The countless flower-like forms in “Through the Looking Glass,” the exhibit of Dale Chihuly’s glass sculptures at Boston’s Museum of Fine Arts through August 8th, are exactly what the Blaschkas’ flowers aren’t. Commissioned by a botany professor in 1886, the Blaschkas’ glass flowers are realistic specimens that capture plant anatomy in painstaking detail. Dale Chihuly’s flowering forms, on the other hand, suggest the color and shape of flowers as seen in a dream. The Blaschkas captured the anatomical details of plants as they are, and Dale Chihuly captures the contours and colors of flowers as they could be. “These are flowers,” you might say in response to the Blaschkas’ handiwork; of Chihuly’s specimens, “these are flowers on drugs.” Any questions?

Piled platters

“It’s like standing inside a kaleidoscope,” one museum-goer observed. “It’s like something out of Willy Wonka,” another woman noted. Stepping into Dale Chihuly’s fertile, flowering world, you’re forced to resort to metaphor, the forms before you not quite matching anything you’ve seen before. “It kind of looks like a cactus,” one visitor said in reference to Chihuly’s “Lime Green Icicle Tower,” and I overheard other onlookers comparing various pieces to fruit, candy, and an entire menagerie of exotic, sinuous creatures.

Turning the corner to consider the room-length wilderness of “Mille Fiori,” for instance, you might as well leave language at the door, the forms before you suggesting a hybrid riot of animal, vegetable, and miracle.

Mille Fiori

“Oh, my!” was how one child described it, and she stole the words right out of my mouth.
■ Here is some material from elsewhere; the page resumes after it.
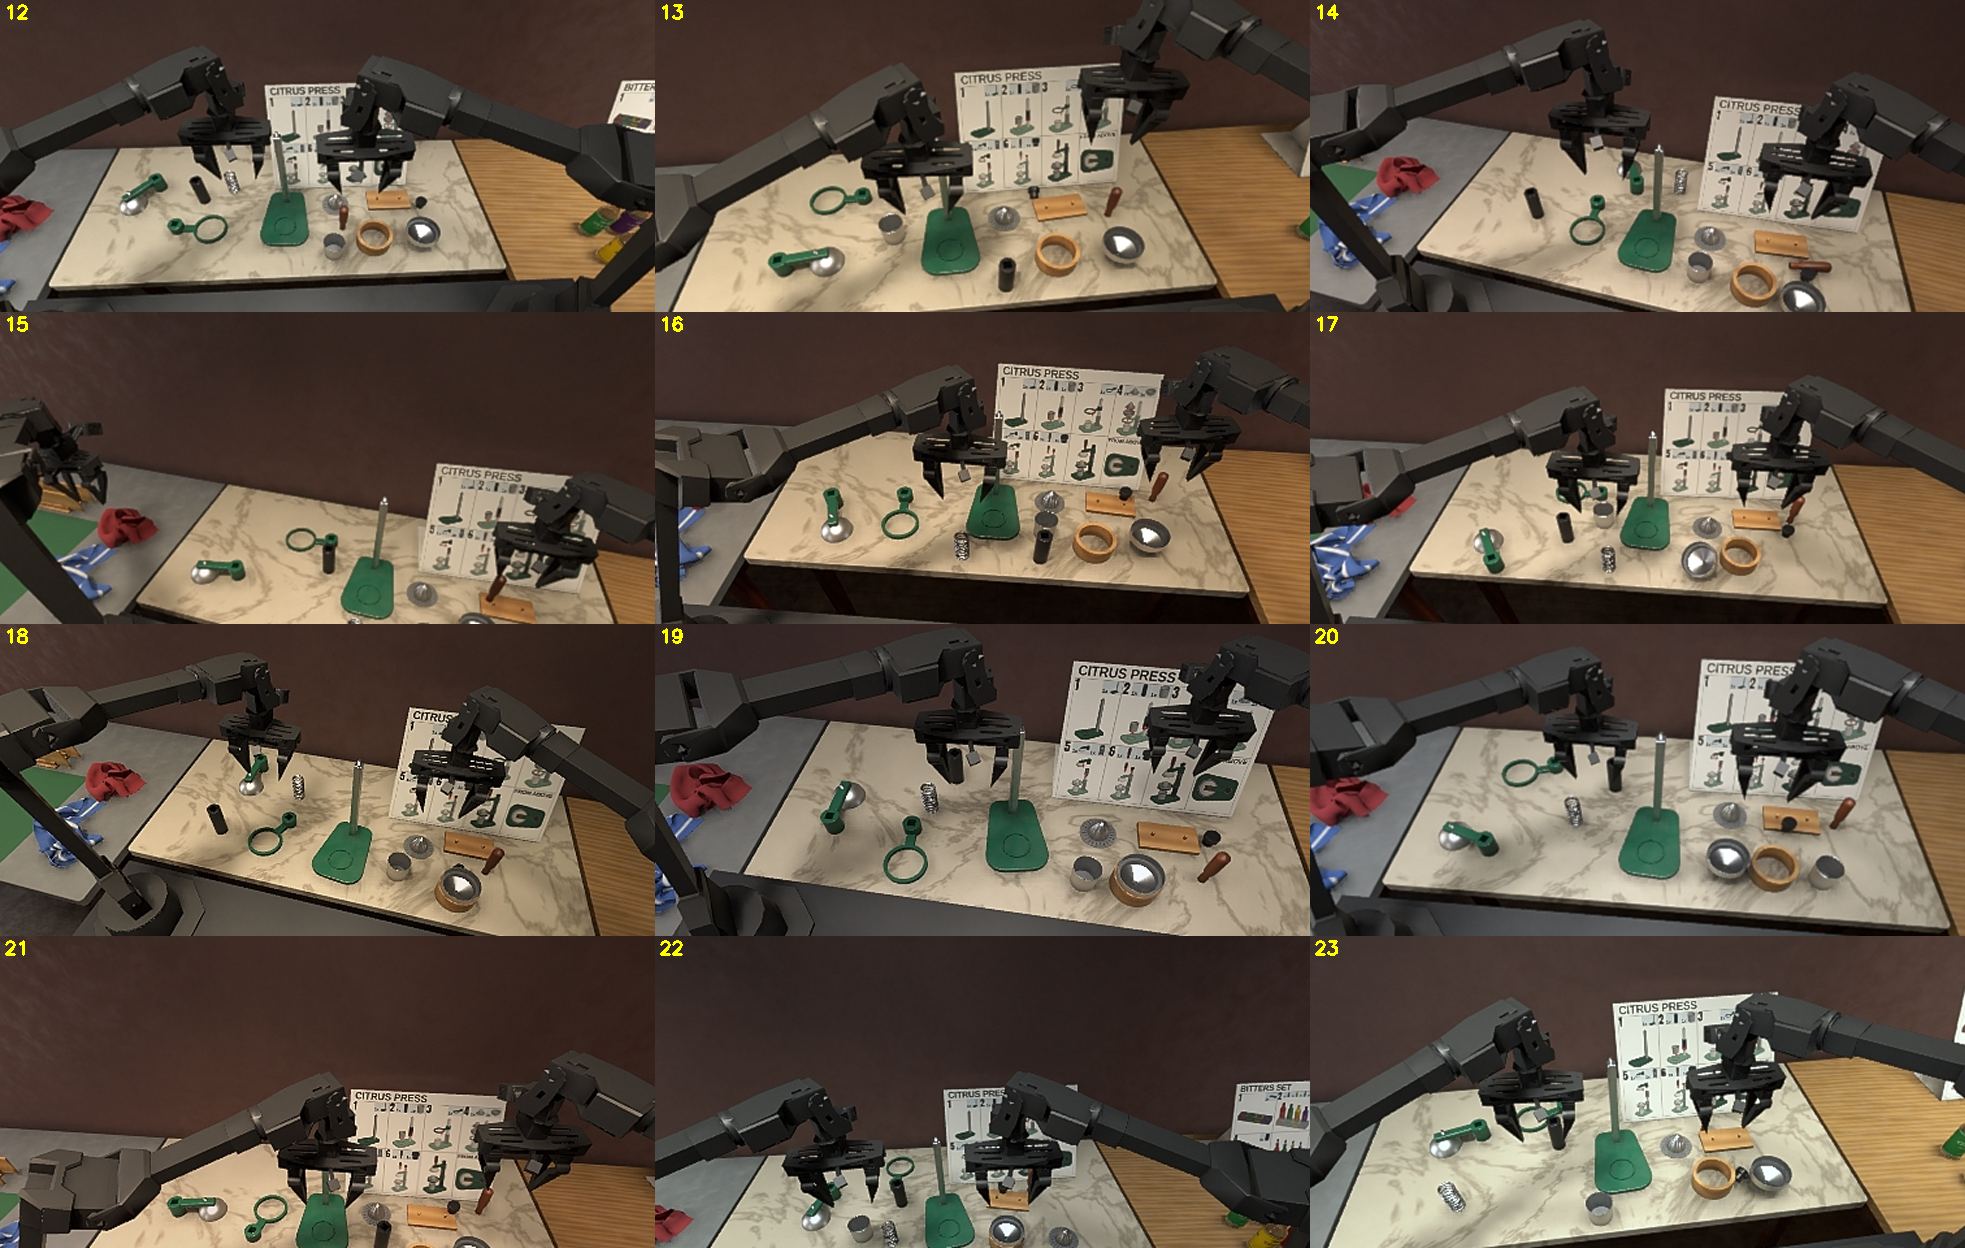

Is this a marsh filled with reedy tangles or an exploded candy-factory offering a wealth of candy canes and rainbow-hued jawbreakers?

Mille Fiori

Time and again, I heard parents quizzing their wide-eyed youngsters: “Which one is your favorite?” And time and again, I heard children resorting to fanciful descriptions: “The pink snaky one!” “The one that looks like licorice!” “The peppermint!” Adults, too, pointed, gesticulated, and struggled to categorize what they saw. A debate arose, for instance, around a huddle of pointy-ended black blobs: were they tubers, snails, seals, or shrews? Unlike the Blaschkas’ glass flowers, which are politely labeled with genus and species, the creations in Chiluly-Land defy categorization, blurring the boundary between plant and animal, actual and imaginary. This ain’t your Grandma’s flower garden, but a psychedelic romp through a land of light and color.

Persian Ceiling

As if the thousand flowers of “Mille Fiori” weren’t mind-boggling enough, the glowing expanse of Chihuly’s “Persian Ceiling” evokes an other-worldly, aquatic realm. Are these underwater flowers, terrestrial jellyfish, or translucent denizens of a yet-to-be-discovered planet?

Persian Ceiling

The Blaschkas themselves made glass invertebrates–“jellyfish, anemones, planarians (flat worms), polychaetes (tube-dwelling worms), sponges, radiolarians and assorted molluscs”–that reside in Dublin’s Natural History Museum, which I visited in February, 2006…but again, the Blaschkas’ crystal jellies are worlds apart from Chihuly’s aquatic creatures. The Blaschkas captured the weird colors and stunning shapes of creatures that actually exist: their work mesmerizes because it suggests things you might see if you traveled the world with open eyes. Chihuly’s work, on the other hand, offers a fantastic glimpse into a world that never was: the muscae volitantes of imagination’s eye.